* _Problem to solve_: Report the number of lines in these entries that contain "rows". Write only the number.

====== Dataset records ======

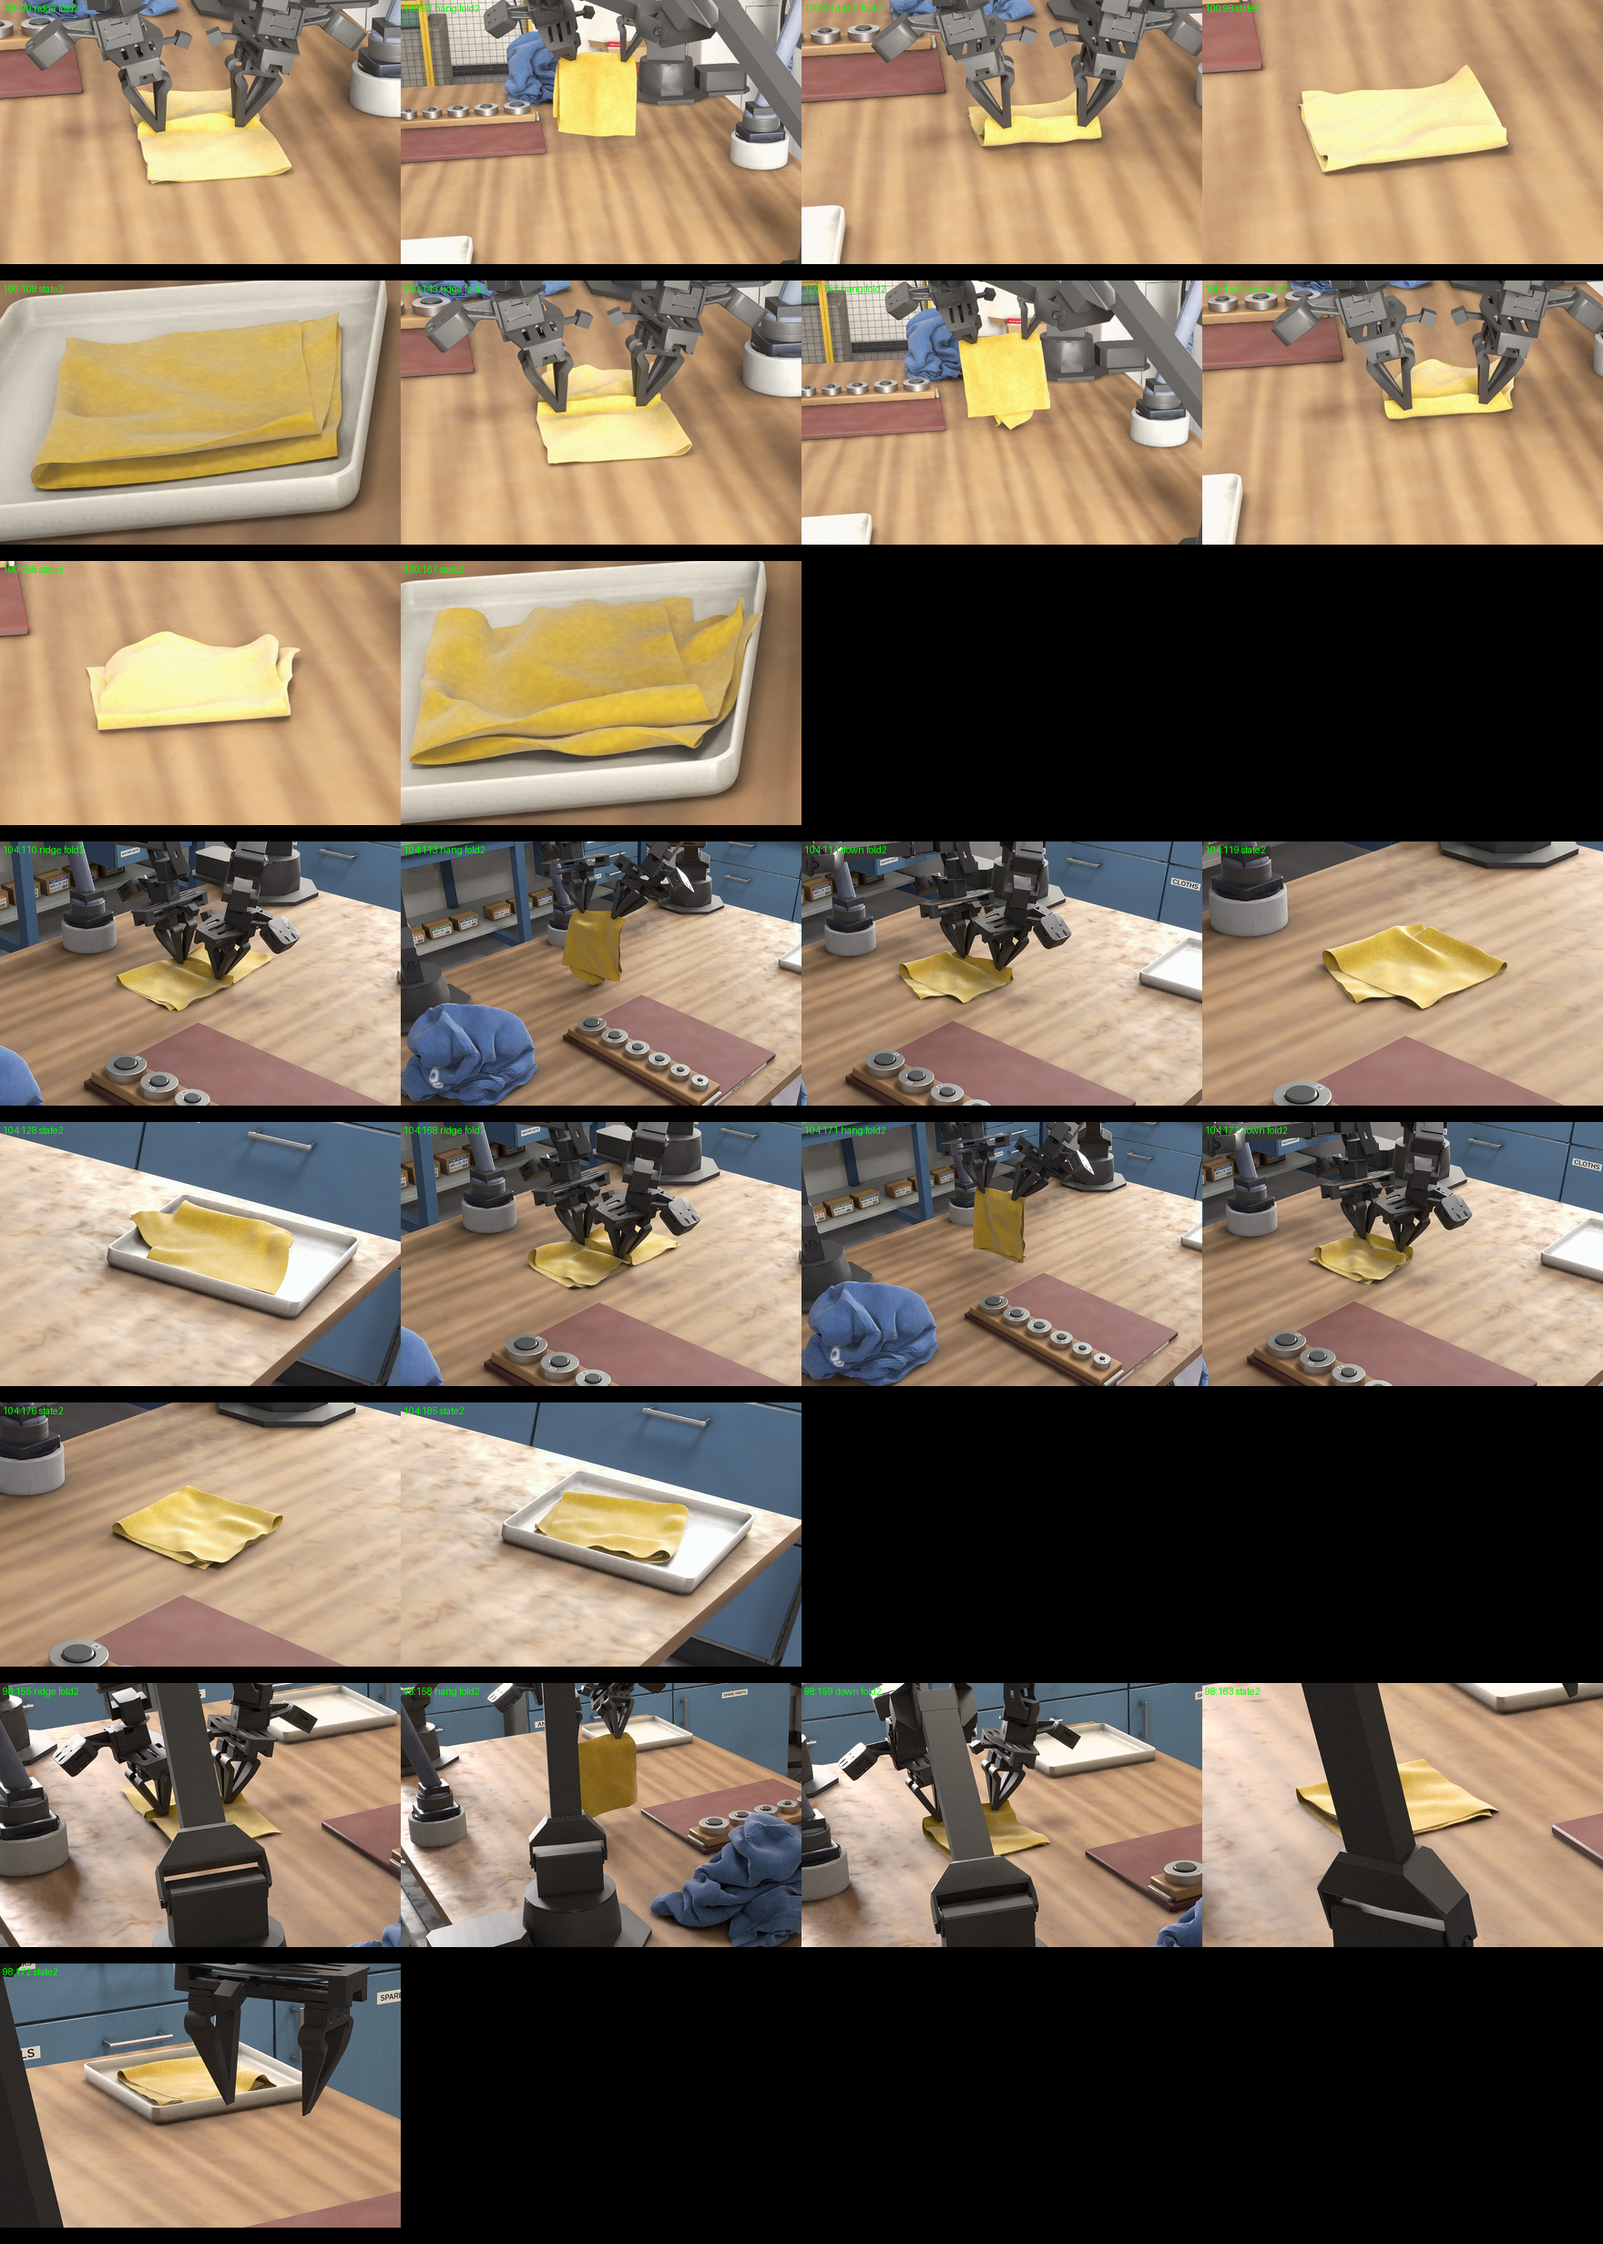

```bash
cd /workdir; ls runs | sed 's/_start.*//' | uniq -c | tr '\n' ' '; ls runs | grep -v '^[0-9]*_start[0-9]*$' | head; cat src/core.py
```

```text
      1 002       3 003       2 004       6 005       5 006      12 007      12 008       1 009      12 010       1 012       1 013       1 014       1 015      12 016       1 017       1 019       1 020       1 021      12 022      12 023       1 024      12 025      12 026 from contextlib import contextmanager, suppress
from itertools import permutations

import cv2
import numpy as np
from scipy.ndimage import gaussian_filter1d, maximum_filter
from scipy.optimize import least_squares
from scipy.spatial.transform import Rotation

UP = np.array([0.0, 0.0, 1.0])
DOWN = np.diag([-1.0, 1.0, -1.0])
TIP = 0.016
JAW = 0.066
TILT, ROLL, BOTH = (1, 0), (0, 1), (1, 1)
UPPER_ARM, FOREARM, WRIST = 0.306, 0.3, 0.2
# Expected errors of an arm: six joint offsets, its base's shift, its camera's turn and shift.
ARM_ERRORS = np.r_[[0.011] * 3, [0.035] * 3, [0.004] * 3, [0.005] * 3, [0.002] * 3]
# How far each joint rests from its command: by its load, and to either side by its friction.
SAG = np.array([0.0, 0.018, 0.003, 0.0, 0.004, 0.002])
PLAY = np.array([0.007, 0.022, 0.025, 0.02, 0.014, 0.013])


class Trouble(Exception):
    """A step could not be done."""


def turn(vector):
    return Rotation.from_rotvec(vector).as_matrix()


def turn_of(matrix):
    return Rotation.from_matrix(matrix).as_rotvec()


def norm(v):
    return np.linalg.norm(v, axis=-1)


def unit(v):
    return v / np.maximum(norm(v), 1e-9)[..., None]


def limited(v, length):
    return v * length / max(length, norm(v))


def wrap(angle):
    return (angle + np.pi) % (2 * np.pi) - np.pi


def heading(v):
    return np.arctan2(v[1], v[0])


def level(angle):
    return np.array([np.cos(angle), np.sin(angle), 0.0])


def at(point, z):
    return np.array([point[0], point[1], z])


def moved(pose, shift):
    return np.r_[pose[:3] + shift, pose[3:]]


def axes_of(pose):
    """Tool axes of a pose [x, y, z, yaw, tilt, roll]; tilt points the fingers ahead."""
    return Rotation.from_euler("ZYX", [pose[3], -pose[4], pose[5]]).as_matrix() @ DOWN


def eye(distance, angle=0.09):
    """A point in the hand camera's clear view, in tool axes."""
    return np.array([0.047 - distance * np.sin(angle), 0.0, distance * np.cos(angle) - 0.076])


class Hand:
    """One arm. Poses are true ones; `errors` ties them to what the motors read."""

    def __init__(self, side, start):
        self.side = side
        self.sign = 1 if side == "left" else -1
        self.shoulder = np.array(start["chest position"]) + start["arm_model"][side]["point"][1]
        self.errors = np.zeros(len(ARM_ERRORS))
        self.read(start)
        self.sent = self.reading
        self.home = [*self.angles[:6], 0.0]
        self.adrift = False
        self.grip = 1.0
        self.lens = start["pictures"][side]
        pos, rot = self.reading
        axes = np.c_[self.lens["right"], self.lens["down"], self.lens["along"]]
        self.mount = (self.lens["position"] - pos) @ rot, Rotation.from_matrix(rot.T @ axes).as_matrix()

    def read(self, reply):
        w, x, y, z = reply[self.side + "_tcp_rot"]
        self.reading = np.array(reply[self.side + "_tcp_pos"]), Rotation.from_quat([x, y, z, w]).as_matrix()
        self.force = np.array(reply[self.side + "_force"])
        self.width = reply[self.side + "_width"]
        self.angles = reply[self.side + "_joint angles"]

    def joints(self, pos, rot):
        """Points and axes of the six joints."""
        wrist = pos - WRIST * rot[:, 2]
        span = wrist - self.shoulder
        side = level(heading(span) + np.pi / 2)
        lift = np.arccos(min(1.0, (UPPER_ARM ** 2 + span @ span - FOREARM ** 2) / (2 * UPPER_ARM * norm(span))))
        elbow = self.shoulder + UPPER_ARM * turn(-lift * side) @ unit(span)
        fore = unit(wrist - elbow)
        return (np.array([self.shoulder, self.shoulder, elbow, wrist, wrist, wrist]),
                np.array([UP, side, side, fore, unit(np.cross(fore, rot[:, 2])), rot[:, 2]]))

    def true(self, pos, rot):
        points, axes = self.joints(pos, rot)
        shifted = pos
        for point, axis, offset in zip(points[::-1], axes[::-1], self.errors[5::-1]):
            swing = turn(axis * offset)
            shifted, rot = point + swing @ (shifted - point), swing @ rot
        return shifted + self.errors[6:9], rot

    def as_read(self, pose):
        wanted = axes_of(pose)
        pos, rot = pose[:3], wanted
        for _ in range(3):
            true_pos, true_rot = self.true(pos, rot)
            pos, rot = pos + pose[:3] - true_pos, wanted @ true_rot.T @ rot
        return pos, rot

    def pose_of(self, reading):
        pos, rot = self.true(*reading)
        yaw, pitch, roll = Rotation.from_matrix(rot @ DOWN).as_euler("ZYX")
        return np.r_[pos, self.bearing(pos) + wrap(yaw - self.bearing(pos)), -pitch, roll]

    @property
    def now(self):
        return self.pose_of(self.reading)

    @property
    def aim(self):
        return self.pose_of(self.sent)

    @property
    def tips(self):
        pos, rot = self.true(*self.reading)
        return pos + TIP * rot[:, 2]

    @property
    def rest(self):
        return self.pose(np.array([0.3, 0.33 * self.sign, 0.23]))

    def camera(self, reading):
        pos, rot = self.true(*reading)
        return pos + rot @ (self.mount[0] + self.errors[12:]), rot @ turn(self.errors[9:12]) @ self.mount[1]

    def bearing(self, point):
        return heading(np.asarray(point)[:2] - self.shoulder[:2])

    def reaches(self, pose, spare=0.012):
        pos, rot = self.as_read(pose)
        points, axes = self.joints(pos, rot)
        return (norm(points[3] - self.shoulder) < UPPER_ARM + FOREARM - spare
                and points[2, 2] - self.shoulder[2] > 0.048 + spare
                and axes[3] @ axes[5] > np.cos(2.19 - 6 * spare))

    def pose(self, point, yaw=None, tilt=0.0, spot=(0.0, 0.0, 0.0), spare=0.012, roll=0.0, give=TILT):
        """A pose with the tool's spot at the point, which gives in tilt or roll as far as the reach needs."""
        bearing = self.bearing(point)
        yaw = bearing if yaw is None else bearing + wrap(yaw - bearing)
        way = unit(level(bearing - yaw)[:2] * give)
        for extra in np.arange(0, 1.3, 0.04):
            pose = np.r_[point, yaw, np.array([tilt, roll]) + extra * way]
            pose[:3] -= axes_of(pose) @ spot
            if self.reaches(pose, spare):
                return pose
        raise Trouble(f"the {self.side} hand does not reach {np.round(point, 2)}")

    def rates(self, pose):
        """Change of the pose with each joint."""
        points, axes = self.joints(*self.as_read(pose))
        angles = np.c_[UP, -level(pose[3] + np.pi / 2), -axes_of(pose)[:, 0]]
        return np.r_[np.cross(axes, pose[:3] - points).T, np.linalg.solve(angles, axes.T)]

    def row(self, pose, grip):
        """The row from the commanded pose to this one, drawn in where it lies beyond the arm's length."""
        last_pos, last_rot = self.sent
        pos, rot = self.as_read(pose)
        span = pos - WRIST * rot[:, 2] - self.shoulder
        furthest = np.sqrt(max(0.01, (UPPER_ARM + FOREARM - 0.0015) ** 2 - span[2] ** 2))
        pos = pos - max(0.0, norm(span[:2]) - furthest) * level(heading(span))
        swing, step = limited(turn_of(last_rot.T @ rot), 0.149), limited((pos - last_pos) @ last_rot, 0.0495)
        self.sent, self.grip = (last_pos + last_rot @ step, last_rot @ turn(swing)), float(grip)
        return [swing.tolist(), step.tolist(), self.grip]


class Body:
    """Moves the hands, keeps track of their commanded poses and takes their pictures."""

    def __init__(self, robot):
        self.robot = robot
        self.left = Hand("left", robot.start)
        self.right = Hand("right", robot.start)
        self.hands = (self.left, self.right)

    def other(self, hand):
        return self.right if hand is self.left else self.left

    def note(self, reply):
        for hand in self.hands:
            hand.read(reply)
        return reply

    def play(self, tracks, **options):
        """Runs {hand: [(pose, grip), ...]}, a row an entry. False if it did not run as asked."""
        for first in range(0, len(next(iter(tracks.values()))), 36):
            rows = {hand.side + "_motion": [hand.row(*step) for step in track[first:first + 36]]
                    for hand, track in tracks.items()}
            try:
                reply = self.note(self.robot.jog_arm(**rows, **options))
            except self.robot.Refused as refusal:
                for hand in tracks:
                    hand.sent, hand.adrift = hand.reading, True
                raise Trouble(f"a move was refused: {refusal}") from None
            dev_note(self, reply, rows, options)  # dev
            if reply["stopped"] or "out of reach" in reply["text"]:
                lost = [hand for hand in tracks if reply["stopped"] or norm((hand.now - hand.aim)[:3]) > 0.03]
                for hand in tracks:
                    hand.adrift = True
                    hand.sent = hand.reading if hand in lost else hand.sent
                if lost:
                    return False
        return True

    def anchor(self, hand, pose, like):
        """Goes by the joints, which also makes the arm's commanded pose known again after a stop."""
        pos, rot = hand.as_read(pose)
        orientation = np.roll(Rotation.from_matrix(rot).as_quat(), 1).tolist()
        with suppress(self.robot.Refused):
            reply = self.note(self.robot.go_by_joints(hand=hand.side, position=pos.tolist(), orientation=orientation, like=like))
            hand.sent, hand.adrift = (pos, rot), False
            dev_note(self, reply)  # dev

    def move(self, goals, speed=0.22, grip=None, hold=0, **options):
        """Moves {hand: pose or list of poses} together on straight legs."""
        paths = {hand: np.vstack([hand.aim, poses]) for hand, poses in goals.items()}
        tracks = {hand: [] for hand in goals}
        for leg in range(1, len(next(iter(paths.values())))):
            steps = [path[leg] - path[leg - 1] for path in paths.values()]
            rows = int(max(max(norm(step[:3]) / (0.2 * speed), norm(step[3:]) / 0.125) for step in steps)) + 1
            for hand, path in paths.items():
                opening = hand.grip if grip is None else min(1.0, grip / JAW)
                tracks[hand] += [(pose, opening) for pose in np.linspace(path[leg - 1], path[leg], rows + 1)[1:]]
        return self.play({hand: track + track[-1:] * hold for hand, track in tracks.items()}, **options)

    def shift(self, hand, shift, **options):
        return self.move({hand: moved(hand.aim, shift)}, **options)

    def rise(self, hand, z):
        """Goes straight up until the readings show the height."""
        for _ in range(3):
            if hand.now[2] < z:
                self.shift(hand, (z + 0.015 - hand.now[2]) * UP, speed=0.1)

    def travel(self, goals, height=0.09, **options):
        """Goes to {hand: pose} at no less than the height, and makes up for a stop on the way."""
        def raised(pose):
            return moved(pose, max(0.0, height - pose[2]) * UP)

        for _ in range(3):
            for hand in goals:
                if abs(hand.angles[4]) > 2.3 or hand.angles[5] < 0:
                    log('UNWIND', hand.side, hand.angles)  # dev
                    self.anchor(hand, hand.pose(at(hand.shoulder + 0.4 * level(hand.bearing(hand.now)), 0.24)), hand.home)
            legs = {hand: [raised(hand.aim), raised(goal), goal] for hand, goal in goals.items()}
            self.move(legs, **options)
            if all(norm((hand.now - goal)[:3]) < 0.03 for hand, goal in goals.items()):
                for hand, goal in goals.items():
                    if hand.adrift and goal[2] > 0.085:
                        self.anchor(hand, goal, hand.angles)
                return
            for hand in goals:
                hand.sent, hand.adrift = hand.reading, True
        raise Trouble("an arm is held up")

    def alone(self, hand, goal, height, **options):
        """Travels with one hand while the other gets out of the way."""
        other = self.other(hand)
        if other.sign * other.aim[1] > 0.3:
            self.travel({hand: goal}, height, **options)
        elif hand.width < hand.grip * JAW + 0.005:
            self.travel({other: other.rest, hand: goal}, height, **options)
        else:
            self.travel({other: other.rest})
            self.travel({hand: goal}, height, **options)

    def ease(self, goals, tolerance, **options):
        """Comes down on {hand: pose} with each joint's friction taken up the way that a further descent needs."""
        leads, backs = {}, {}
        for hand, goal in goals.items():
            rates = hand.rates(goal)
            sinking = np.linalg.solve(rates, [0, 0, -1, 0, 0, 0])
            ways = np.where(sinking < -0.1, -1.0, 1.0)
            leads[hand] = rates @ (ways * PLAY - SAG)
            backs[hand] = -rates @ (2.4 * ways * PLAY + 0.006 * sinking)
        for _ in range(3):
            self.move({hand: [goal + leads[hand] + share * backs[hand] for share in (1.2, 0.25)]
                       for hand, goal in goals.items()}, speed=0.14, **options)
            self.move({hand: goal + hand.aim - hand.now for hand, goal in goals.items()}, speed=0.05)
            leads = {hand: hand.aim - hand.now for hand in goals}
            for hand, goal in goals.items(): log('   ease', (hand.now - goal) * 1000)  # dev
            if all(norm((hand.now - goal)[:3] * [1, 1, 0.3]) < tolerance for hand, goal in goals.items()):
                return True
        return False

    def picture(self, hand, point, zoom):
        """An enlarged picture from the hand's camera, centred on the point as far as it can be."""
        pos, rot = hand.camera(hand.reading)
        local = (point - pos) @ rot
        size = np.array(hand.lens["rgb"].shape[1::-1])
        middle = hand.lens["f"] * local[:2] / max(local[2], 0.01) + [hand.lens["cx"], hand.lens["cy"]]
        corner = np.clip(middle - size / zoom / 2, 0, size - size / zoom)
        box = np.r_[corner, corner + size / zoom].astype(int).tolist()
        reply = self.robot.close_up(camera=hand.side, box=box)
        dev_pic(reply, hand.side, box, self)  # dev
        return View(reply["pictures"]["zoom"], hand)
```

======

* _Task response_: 5